Although the USO covers the supply of payphones, Telstra's interpretation of this requirement (ie from what locations it chooses to remove payphones) has long been the source of much consumer unrest. The Bill gives the minister power to rule on the supply, installation, maintenance and location of payphones and will put in place new rules covering public consultation and notification of proposals to remove payphones. The ACMA will have new powers to direct Telstra not to remove payphones, and affected citizens wil be able to request the ACMA to apply these powers.

The legislation also gives the minister direct power over the customer service guarantee. This requires telephone companies to meet minimum performance standards or provide customers with financial compensation when these standards are not met. But, according to the Government, "compliance reporting undertaken by the ACMA indicates declining industry performance against the CSG requirements, which suggests the existing arrangements are not providing sufficient incentive for the industry to maintain or improve service quality."

The proposed legislation would enable the minister to establish minimum CSG performance benchmarks and make failure by a service provider to meet a CSG standard subject to a civil penalty under the Telecommunications Act.

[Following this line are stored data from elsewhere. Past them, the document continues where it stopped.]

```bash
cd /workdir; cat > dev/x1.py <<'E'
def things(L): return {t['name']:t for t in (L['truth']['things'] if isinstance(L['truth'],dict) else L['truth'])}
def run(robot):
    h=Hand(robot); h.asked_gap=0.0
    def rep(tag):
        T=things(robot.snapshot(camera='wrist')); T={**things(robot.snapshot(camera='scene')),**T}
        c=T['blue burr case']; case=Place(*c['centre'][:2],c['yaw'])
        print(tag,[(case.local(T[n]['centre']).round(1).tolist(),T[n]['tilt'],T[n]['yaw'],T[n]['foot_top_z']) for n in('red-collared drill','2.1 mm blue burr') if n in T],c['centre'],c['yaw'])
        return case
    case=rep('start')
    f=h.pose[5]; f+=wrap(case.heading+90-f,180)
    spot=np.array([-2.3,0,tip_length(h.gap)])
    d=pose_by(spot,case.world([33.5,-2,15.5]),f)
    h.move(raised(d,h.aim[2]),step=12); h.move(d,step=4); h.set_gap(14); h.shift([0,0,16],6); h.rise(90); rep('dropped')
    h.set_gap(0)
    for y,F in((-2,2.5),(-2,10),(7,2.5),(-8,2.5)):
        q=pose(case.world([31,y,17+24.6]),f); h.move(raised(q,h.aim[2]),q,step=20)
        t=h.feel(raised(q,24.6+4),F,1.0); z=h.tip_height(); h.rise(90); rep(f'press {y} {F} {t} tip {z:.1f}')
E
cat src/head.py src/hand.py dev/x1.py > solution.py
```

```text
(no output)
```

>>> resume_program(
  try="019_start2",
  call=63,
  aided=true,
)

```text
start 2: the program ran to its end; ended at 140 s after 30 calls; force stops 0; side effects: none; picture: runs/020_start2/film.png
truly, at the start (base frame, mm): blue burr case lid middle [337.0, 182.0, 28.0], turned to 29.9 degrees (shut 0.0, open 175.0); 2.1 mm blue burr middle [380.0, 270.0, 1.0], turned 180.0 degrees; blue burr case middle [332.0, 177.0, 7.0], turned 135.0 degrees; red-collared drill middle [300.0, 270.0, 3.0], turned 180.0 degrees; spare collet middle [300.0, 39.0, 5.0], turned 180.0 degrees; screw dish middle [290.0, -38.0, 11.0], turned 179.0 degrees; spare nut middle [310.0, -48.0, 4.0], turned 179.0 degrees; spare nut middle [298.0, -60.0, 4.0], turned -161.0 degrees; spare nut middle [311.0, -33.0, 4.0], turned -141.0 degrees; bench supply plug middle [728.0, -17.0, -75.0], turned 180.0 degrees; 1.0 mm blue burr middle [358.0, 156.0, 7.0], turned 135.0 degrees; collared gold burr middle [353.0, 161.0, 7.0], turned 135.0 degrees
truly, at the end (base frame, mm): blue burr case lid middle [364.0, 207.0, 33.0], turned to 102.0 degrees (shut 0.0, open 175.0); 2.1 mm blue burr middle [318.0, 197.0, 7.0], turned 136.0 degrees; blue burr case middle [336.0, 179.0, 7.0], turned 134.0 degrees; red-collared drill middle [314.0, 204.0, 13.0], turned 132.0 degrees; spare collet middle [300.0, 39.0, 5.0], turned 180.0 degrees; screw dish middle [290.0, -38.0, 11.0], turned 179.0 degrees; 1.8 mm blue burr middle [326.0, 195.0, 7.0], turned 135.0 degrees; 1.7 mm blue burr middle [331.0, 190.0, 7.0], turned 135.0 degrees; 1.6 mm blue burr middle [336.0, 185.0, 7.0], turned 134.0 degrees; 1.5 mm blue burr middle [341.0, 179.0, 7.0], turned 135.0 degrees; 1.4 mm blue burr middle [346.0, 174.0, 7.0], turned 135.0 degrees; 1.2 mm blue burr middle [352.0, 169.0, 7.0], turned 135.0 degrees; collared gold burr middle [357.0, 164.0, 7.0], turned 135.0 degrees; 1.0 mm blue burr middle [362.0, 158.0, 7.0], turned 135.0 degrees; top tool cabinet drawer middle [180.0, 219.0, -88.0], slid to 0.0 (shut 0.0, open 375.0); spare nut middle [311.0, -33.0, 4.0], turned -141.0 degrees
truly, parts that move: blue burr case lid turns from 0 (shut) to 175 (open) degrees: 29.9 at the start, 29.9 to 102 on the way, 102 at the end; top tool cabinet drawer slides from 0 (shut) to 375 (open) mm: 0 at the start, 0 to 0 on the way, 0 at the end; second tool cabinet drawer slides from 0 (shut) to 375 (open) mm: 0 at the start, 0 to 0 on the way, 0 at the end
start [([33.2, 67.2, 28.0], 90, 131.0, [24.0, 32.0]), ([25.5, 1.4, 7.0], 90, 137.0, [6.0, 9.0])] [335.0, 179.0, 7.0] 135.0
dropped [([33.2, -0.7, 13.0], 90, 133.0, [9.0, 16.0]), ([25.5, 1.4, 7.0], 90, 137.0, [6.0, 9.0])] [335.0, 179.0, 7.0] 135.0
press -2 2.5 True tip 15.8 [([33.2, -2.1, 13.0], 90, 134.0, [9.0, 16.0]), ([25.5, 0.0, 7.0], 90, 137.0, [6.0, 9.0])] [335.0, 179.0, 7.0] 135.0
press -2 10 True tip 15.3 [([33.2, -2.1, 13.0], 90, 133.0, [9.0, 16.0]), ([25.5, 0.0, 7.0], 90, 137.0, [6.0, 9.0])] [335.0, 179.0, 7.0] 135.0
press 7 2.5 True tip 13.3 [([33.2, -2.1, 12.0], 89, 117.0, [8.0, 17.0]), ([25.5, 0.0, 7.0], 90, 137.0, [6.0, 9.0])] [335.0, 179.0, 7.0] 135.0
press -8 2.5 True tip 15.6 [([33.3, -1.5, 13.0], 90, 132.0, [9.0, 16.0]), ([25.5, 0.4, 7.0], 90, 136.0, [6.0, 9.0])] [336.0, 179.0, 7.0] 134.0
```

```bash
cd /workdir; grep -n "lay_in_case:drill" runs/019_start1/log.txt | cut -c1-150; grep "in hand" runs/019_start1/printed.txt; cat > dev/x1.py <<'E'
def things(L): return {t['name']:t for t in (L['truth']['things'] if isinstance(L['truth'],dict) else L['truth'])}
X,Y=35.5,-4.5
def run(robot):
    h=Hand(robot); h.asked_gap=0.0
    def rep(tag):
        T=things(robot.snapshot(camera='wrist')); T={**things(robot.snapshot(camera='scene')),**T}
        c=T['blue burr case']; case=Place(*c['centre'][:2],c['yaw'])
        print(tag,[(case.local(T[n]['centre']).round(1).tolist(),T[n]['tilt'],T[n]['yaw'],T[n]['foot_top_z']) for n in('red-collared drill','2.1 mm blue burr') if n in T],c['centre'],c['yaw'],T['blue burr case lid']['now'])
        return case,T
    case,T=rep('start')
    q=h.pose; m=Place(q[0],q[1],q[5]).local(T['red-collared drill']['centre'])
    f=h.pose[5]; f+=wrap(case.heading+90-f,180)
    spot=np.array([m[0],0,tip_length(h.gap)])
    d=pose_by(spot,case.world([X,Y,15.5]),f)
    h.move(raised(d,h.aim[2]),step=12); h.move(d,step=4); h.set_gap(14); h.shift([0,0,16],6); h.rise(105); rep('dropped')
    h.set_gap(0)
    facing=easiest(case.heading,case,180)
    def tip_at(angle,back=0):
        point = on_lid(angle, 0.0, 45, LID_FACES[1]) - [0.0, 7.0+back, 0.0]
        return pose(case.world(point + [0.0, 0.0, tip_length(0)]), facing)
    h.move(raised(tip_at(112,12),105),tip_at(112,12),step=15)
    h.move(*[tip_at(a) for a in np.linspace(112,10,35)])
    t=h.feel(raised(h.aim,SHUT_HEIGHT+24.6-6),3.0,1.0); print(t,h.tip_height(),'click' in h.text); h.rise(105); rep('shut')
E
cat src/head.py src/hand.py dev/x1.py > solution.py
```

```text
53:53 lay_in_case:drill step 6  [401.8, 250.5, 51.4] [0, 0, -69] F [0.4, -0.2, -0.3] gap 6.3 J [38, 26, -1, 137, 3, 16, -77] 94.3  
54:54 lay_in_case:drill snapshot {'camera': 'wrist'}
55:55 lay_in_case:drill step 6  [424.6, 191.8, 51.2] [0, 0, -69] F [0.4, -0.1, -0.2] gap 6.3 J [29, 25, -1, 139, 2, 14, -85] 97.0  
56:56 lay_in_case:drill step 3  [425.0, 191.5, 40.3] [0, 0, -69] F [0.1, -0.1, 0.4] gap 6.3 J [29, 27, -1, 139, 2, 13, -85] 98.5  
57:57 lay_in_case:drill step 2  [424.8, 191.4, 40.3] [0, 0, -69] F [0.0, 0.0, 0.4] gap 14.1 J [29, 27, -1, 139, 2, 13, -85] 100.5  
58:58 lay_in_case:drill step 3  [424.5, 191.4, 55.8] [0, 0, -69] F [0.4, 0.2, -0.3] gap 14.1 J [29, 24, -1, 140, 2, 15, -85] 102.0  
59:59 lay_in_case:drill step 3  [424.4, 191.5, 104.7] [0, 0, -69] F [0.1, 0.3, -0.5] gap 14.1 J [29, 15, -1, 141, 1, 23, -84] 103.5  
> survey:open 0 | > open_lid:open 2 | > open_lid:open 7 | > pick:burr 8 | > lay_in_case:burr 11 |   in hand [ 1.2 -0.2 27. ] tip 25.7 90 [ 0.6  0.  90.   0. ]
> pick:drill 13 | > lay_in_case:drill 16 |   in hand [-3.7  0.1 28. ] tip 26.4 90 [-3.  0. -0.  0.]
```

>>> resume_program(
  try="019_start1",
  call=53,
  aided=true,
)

Also, the minister would be able to establish new CSG timeframes for connections and repair that will apply to wholesale providers whose services under pin retail services that are subject to the CSG. At present a retail service provider must compensate a customer if it is unable to meet a CSG requirement, but may be unable to fulfil that requirement because of failure of a wholesale provider to deliver an underlying service, for example tardiness by Telstra in fixing a fault in the copper pair servicing the affected customer.